We arrive three hours after the explosion. I don’t recognize the place. All the marks of it – the blue barrier, the writing on the wall, the small shop at the corner where I used to buy cigarettes, the pharmacy on the other side where Ronahî, Bakûr and Gulan were drinking tea with the shopkeeper with the abnormally built torso last week – are dust and rubble. I must be mistaken. But the flags and banners flying in the distance at either end of the long main street, tell me that this is the place.
Everywhere there are people. Many are helping to clear the rubble, many are watching, filming the carnage with their mobiles, some are crying. Several cranes and baggers are slowly clearing away the debris, trying to lift up the concrete floors that have caved in like a cardhouse. The still air carries a stench of dust, gasoline, and burned meat.
I maneuver through the crowd and the mounds of rubble that were once an apartment block. Through a small hole I look into a basement that hasn’t caved in. When I turn away I hear a voice. There are two people trapped down there. One is conscious.
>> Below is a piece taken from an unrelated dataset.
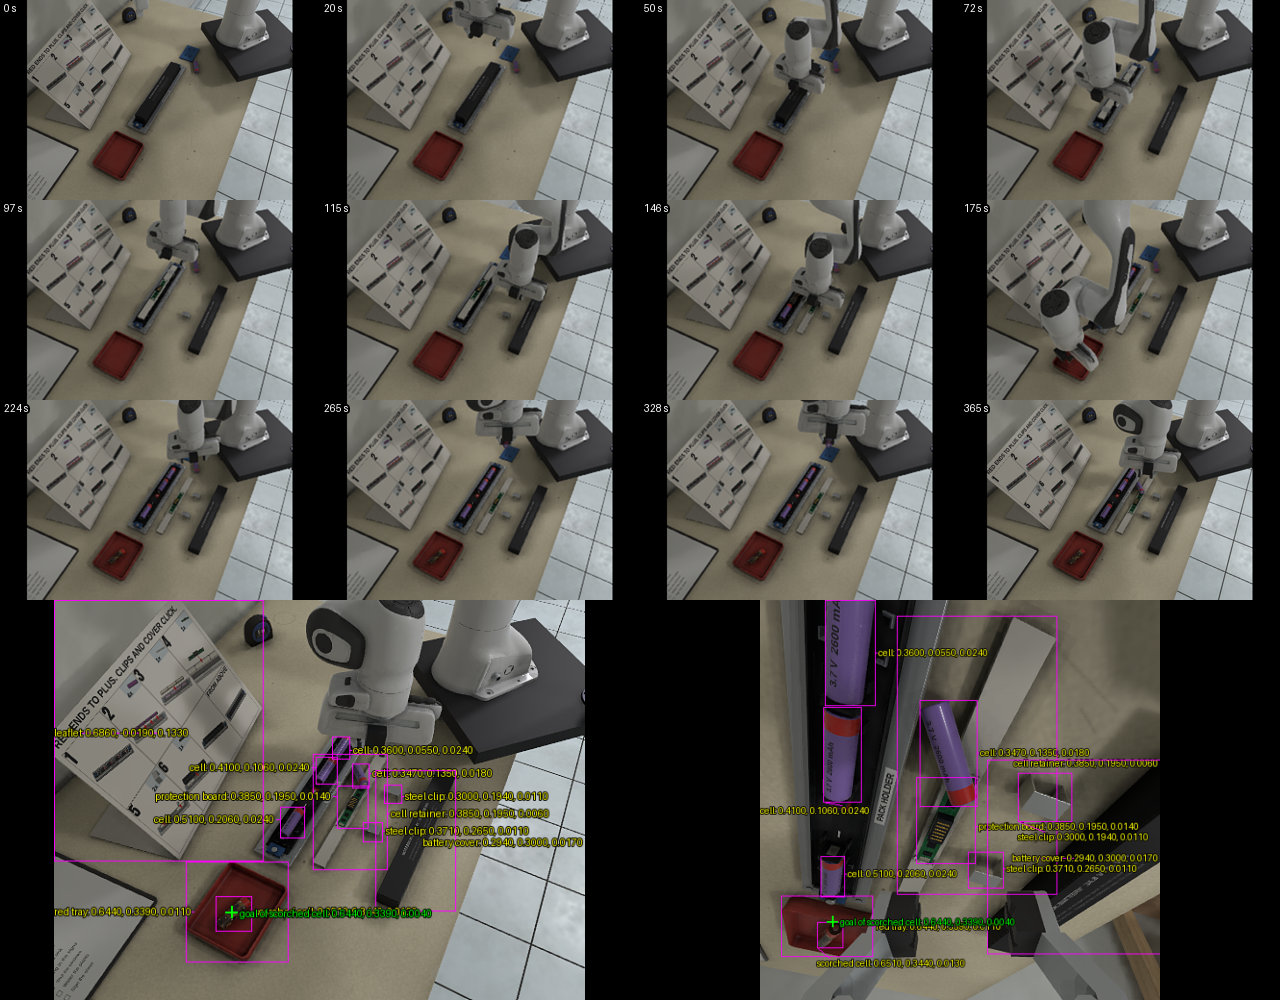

Within seconds dozens of people crowd around the small hole. Slabs of concrete are dangling over our heads from the storeys above like a damocles sword, still half-attached to the metal rods sprouting from the holes.
We start clearing the rubble on the other side of the street, with the faint hope that someone might have miraculously survived beneath the stones. With every brick I lift up a small knot of panic tightens in my chest. I don’t want to know what’s beneath it. But then there’s no mangled body. Just more dust and rubble.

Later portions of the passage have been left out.